Bu caminin hemen bitisiginde bir kilise var, hosgoru anlaminda gordugumde beni mutlu eden bir goruntu oldu.
Beyrut'ta Amerikan Universitesi kesinlikle gorulmesi gereken yerlerden. Bence cok guzel bir kampusu var. Iceri girerken kimlik vs istemiyorlar, bu sebeple rahatlikla gezebilirsiniz. Oldukca yesil bir kampus, sanki ogrenciymiscesine orada biraz cimlerde uzanip keyfini cikarmak yapilmasi gerekenlerden:)

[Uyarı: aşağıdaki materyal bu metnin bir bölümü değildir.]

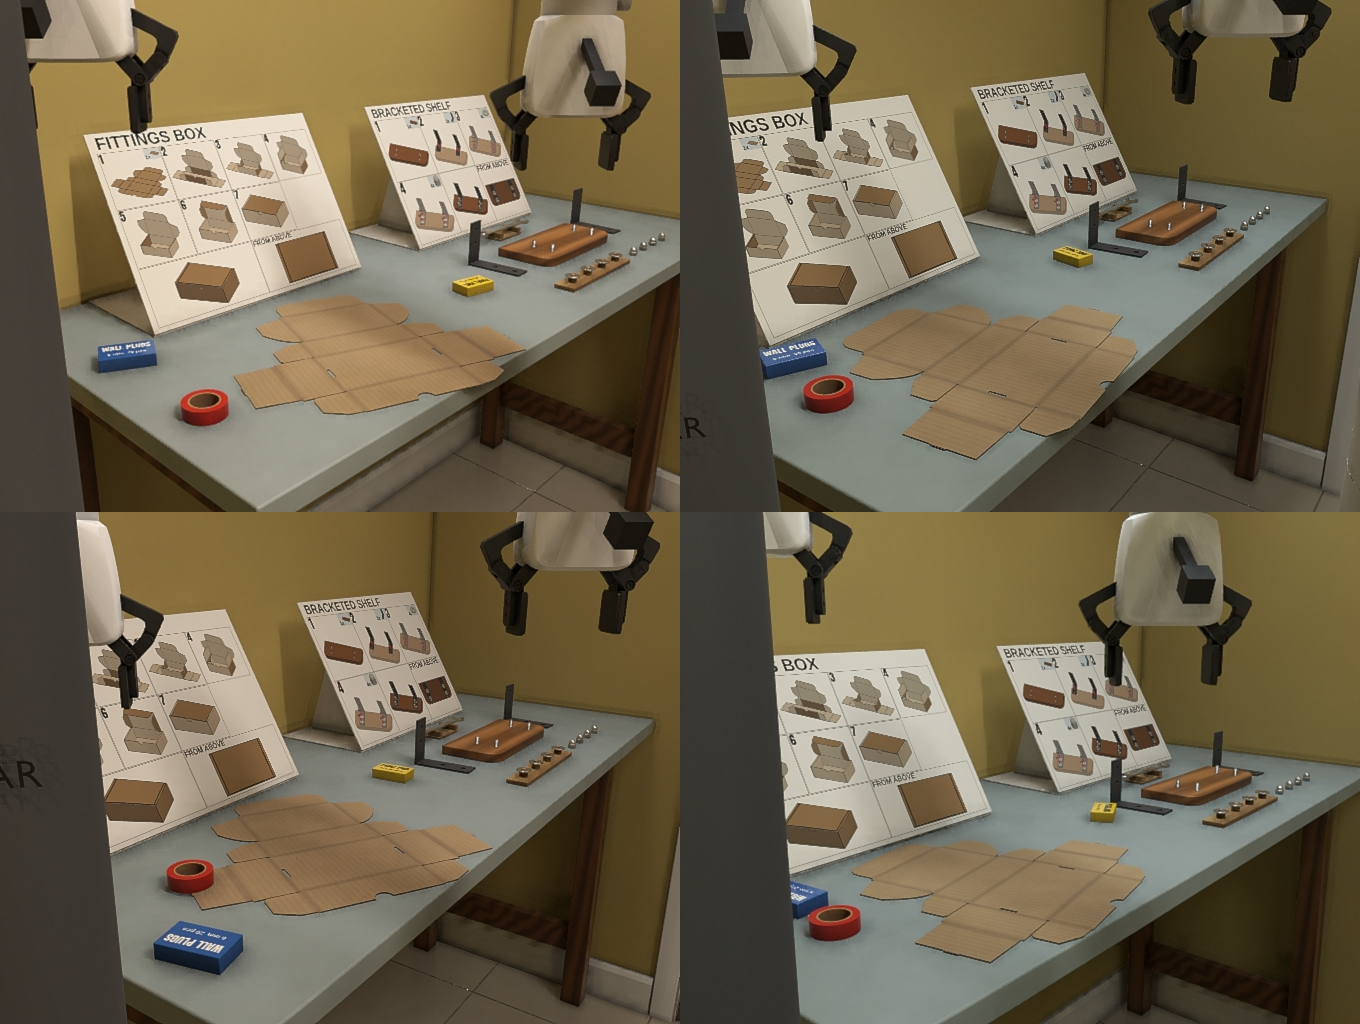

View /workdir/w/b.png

Bu agacta kampusun icinde. Sanki agacin kokleri disaridaymis gibi, cok ilginc bir agaç.
Asagidaki agaclarin da 1880lerden kaldigini okuyunca, hakikatten agzim dustu denilebilir. Esasinda ne kadar guzel bir miras, her yer icin gecerli. Bugun dikecegimiz bir fidan, yillar sonra, hic tanimayacagimiz nesillere ulasiyor.
 
Ve bu fotograf universitenin disaridan gorunumu. Iceride muze var, fakat bizim gittigimiz gun kapaliydi, gunleri teyit ederek gitmekte fayda var.
Beyrut'ta yakaladigim beni mutlu eden goruntuler ise...
Esasinda anlatacak daha cok sey var...Normalde giremeyecegimiz Hizbullah mahallelerinden, Lubnan koyune ziyaretimize kadar...Belki bunlar da bir sonraki yazida...

5 Mayıs 2012 Cumartesi

Kullerinden Dogan Sehir...Beyrut

Evet nerede kalmistik... Devami gelecek dedim ama baya ara verdim yazmaya...Simdi tekrar kaldigimiz yerden devam edelim diyorum...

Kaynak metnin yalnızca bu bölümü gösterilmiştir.